Her Wilderness Like Eden
    L UKE’S FAVORITE BIBLICAL QUOTATION CAME FROM Isaiah:
    For the Lord will comfort you; he will comfort you; he will comfort all her waste places, and make her wilderness like Eden, her desert like the garden of the Lord.
    Prue entered the passage in her notebook, then read it aloud again. “That makes such perfect sense, now that I think of it.”
    “What?” asked Luke, looking up from his cot. He was stroking one of the chipmunks with his forefinger.
    “That quote. This place. You’ve made this spot your garden of the Lord. You’ve made this wilderness like Eden.” True, the rhododendron dell wasn’t exactly a wilderness by most people’s standards, but the metaphor worked for Prue.
    Luke smiled benignly. “You could do it, too.”
    “Do what?”
    “Change your wilderness into a garden.”
    Prue’s brow furrowed. “Do you think I’m living in a wilderness?”
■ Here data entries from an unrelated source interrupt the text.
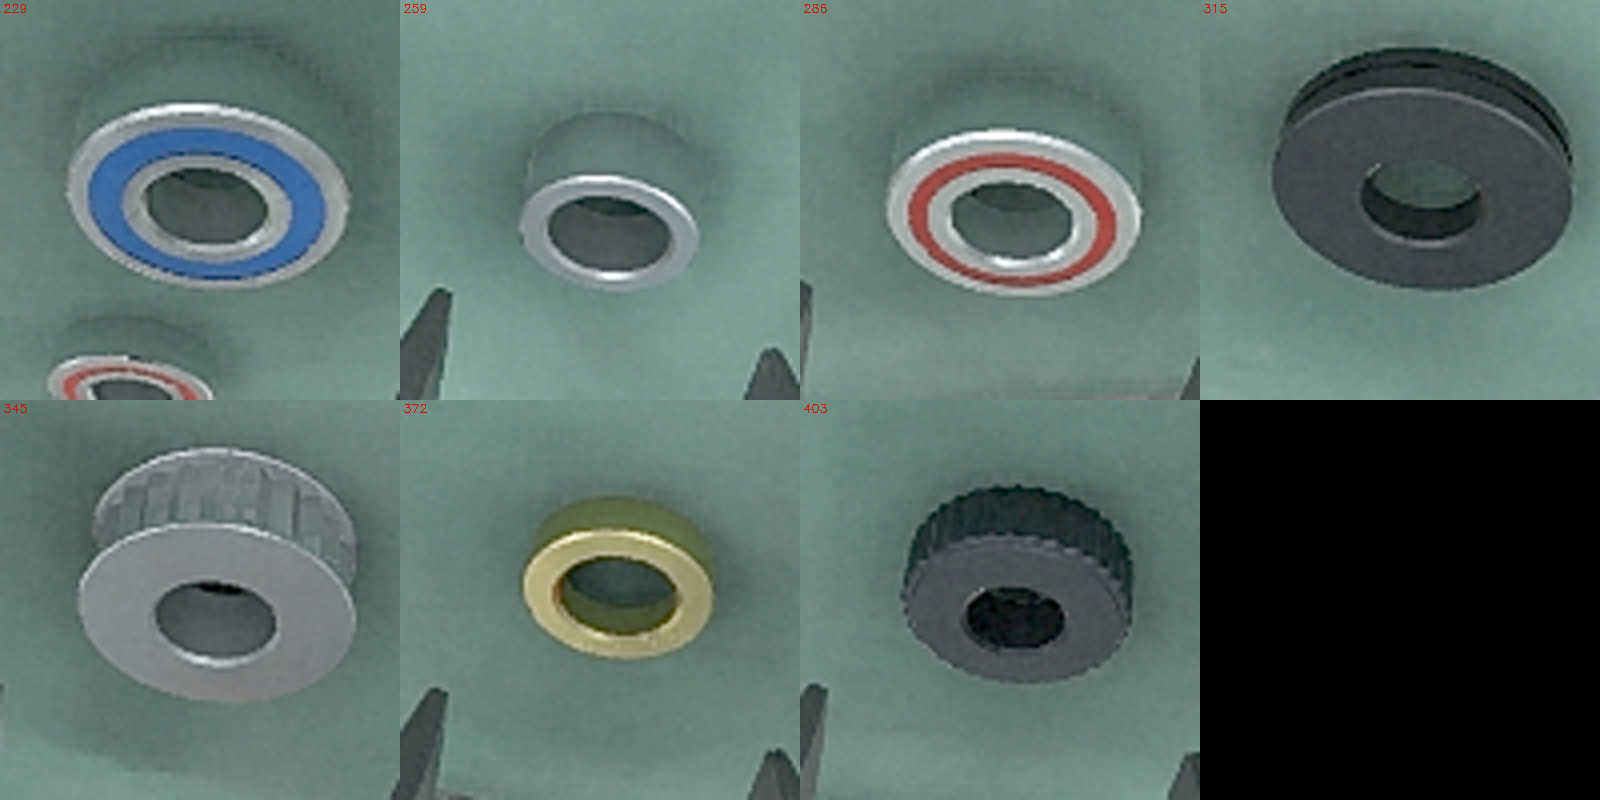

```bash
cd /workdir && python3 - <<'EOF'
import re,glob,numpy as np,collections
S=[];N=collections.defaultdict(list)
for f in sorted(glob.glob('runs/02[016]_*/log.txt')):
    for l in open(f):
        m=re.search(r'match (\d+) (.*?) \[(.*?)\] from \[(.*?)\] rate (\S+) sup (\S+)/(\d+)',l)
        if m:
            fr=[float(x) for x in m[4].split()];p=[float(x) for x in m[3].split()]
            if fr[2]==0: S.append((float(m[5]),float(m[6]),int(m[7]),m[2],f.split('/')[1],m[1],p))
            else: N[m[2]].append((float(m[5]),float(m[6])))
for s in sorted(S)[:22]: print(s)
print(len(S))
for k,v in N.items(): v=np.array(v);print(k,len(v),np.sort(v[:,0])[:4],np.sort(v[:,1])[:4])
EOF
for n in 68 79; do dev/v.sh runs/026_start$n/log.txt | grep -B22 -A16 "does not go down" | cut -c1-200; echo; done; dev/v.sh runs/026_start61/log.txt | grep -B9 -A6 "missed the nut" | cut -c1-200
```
    He let the chipmunk down and laid his hands to rest on his knees. “That’s for you to decide, Prue.”
    The sound of her own name stunned her. She was sure he had never used it before. “You don’t know that much about me,” she said quietly, trying not to sound defensive. Why did she suddenly feel like a butterfly on the end of a pin?
    “I know things,” he said. “More than you know about me. I’ve read your column, Prue. I know about the thing you call a life.”
    She didn’t know whether to feel flattered or indignant. “Where?” she exclaimed. “How in the world did you …?”
    “How in the world did a hermit get a copy of Western Gentry magazine?”
    “I didn’t mean it like that, Luke.”
    He seemed amused by her disclaimer. “Yes you did. You can’t help it. You’re a woman who worships material things. I don’t mind, Prue. Jesus found room in his heart for people like that. There’s no reason why I can’t, too.”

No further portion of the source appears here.